Resmi menjadi siswa SMA 2, awal-awalnya saya agak canggung karena belum kenal siapa-siapa. Saya sering menghabiskan waktu disekolah dengan hanya duduk-duduk didalam kelas. Lama kelamaan saya mulai kenal satu persatu anak yang ada didalam kelas tersebut (sebut saja X8). Karena kita semua sudah saling mengenal maka hubungan kitapun menjadi begitu dekat, dekaaat sekaliii. Karena hubungan yang dekat itu, tidak jarang ketika ulangan (baik ulangan harian ataupun semesteran) kami sering bekerja sama. Awalnya saya memang merasa biasa saja, dan tidak merasa bahwa hal yang saya lakukan itu adalah suatu kesalahan atau pelanggaran. Tapi satu hari, Tuhan berkata kepada saya “nak, apakah kamu tidak tahu kalau Aku tidak suka dengan perbuatan dosa? Jika kamu tahu, kenapa kamu terus melakukannya?”.  Saya langsung berpikir. Kenapa saya tega menghianati Tuhan dengan perbuatan cemar saya. Lalu sejak saat itulah teman-teman, saya berkomitmen untuk tidak melakukan kecurangan sekecil apapun ketika ulangan (baik itu memberikan contekan ataupun mencontek).
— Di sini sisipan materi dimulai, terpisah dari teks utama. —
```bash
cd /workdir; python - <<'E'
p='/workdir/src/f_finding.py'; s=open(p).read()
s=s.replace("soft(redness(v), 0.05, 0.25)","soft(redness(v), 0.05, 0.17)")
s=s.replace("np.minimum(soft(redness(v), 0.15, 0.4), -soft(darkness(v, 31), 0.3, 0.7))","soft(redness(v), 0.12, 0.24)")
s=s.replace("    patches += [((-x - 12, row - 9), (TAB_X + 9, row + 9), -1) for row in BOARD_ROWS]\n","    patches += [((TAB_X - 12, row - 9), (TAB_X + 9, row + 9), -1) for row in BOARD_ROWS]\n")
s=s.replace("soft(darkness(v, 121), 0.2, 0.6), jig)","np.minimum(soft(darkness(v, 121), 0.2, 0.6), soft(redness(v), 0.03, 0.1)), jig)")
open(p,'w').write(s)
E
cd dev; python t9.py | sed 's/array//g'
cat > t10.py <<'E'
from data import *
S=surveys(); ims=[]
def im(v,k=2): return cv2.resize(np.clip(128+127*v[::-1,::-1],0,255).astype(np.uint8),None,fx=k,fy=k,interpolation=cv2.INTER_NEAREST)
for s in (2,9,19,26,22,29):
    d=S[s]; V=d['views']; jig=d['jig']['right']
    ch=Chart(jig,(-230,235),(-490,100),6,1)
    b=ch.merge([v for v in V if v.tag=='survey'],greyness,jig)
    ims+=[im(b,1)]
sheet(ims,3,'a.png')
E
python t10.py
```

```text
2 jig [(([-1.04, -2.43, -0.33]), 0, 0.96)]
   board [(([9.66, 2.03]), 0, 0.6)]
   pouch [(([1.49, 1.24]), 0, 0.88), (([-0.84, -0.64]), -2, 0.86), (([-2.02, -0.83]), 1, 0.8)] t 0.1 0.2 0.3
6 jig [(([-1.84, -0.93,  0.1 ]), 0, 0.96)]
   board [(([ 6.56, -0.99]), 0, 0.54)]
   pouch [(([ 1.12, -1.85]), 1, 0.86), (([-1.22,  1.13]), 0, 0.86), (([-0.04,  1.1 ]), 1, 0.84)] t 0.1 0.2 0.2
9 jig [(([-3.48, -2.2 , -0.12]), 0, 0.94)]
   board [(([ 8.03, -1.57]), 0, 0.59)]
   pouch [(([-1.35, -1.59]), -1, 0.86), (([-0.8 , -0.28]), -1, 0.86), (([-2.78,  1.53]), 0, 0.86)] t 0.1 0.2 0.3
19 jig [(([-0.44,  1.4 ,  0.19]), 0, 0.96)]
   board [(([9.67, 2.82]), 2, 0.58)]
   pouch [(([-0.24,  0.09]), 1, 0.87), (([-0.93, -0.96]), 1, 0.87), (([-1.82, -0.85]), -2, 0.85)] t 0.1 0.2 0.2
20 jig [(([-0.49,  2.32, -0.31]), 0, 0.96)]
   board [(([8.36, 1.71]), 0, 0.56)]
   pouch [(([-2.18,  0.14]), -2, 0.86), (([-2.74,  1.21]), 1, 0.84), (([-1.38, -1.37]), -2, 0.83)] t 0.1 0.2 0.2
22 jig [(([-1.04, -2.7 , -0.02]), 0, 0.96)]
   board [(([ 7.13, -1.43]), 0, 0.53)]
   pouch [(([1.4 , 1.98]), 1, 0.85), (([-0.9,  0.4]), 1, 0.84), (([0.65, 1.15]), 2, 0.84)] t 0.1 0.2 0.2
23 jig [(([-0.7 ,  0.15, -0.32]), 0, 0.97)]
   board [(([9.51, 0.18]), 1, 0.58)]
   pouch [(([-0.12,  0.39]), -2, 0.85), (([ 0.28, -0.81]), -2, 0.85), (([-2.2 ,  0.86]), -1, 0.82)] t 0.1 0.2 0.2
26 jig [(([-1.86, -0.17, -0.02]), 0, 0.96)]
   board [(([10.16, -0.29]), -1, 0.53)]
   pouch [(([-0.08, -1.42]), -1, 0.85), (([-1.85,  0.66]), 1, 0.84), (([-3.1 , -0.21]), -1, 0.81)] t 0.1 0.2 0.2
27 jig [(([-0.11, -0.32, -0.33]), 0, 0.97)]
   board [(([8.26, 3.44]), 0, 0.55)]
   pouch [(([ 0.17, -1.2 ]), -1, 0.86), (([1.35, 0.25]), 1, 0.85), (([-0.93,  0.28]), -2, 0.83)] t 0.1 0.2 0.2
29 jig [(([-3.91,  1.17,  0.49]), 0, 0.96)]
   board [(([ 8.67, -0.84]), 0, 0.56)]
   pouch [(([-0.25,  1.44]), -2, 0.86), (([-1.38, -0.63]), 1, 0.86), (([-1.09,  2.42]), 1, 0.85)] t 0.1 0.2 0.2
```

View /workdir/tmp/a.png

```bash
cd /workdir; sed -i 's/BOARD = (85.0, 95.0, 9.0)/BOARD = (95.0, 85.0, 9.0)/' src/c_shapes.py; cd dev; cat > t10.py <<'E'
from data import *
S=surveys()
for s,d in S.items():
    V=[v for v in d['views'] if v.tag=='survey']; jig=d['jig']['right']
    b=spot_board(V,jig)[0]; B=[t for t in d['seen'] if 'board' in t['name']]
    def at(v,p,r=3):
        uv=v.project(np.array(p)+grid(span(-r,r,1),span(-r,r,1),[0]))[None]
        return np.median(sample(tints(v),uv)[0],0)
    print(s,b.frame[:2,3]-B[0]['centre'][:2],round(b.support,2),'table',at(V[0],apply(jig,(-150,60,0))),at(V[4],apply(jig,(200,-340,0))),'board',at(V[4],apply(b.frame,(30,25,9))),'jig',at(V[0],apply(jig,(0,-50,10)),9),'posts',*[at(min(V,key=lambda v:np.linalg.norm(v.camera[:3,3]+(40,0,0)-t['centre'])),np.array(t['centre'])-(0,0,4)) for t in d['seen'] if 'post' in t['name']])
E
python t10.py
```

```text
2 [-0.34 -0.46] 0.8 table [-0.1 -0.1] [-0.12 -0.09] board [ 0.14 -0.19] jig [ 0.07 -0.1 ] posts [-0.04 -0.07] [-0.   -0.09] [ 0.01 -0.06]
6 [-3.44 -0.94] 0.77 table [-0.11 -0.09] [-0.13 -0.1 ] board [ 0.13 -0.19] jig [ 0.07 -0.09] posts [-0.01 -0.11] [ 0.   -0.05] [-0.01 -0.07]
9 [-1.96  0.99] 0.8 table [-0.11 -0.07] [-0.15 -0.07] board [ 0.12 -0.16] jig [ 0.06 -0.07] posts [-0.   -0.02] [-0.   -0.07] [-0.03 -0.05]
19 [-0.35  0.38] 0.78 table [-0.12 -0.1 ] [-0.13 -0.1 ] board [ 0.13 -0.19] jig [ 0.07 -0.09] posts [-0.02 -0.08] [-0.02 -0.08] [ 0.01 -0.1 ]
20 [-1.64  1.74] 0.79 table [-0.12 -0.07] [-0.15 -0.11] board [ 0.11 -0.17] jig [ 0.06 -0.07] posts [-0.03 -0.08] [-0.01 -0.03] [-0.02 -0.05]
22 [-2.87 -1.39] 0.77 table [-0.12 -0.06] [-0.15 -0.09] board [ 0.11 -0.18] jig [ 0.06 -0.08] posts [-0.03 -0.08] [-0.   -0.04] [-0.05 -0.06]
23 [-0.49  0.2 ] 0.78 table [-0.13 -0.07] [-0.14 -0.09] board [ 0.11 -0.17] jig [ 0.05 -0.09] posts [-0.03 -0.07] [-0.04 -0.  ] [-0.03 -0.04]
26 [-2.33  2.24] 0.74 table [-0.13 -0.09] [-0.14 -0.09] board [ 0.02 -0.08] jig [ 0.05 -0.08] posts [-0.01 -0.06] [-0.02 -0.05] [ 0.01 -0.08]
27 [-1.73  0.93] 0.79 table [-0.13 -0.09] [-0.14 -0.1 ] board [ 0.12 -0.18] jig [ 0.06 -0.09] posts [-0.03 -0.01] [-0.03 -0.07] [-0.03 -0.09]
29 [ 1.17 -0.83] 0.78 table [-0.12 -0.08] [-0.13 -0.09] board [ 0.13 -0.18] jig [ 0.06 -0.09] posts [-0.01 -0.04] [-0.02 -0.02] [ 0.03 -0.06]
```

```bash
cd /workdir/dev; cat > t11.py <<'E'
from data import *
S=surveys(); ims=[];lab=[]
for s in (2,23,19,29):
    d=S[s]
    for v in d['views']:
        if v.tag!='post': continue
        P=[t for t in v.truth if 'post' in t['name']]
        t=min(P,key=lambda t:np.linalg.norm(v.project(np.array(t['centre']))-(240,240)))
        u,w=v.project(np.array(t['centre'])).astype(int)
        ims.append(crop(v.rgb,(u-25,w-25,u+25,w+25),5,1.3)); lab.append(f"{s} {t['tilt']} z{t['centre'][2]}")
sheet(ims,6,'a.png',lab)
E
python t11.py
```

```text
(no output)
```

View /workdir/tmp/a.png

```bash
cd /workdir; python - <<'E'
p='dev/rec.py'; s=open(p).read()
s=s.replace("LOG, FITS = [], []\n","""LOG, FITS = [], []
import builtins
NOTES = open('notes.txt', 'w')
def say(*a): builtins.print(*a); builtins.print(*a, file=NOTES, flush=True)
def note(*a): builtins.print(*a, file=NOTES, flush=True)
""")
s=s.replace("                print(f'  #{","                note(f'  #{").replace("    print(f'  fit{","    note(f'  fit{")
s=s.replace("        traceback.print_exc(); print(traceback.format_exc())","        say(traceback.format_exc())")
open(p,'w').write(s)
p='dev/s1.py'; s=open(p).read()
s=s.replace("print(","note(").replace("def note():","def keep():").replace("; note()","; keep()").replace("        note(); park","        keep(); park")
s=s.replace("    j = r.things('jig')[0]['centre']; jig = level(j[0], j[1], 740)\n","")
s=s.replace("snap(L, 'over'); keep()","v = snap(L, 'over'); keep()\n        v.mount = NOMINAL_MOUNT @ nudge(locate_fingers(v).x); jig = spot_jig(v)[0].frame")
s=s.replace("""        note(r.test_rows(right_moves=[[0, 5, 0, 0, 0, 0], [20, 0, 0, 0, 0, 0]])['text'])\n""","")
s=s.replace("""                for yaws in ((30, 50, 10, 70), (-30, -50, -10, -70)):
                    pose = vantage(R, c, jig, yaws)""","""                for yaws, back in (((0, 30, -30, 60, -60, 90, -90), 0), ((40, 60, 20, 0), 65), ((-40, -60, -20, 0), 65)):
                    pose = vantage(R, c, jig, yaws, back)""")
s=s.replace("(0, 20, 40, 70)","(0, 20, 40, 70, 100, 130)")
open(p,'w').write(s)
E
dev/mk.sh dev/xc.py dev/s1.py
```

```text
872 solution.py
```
Ehm, mungkin orang yang membaca ini akan berpikir kalau saya memang aneh, tapi saya berpikir, orang yang hidup menurut dunia inilah yang aneh. Sekarang lihat saja, sudah tahu bahwa mencontek itukan tindakan yang ilegal, merupakan suatu bentuk kecurangan, para guru saja melarang (tapi anehnya lagi, ada guru yang malah mendukung muridnya untuk mencontek supaya nilainya bagus) ckckck. Mencontek itukan juga dapat diartikan sebagai penipuan, atau pencurian. Penipuan, karena orang yang mencontek itu menipu diri sendiri. Seharusnya ketika ujian dia dapat nilai 6 tapi karena dia tidak mau mendapat nilai 6 dia mencontek lalu mendapat nilai 9. Jangan punya semboyan be your self (jadi diri sendiri) kalau kamu masih suka mencontek. Lalu kenapa saya sebut mencontek itu pencurian, karena mencontek itu mengambil suatu jawaban dari orang lain. Saya yakin seua murid pasti sudah tahu kalau mencontek itu salah, tapi kenapa masih saja dilakukan? Aneh.lalu contoh lain, naik motor tidak pakai helm, tidak punya sim, kendaraan yang digunakan tidak sesuai standar. Sudah tahu itu salah, tapi tetap saja masih banyak yang melakukan.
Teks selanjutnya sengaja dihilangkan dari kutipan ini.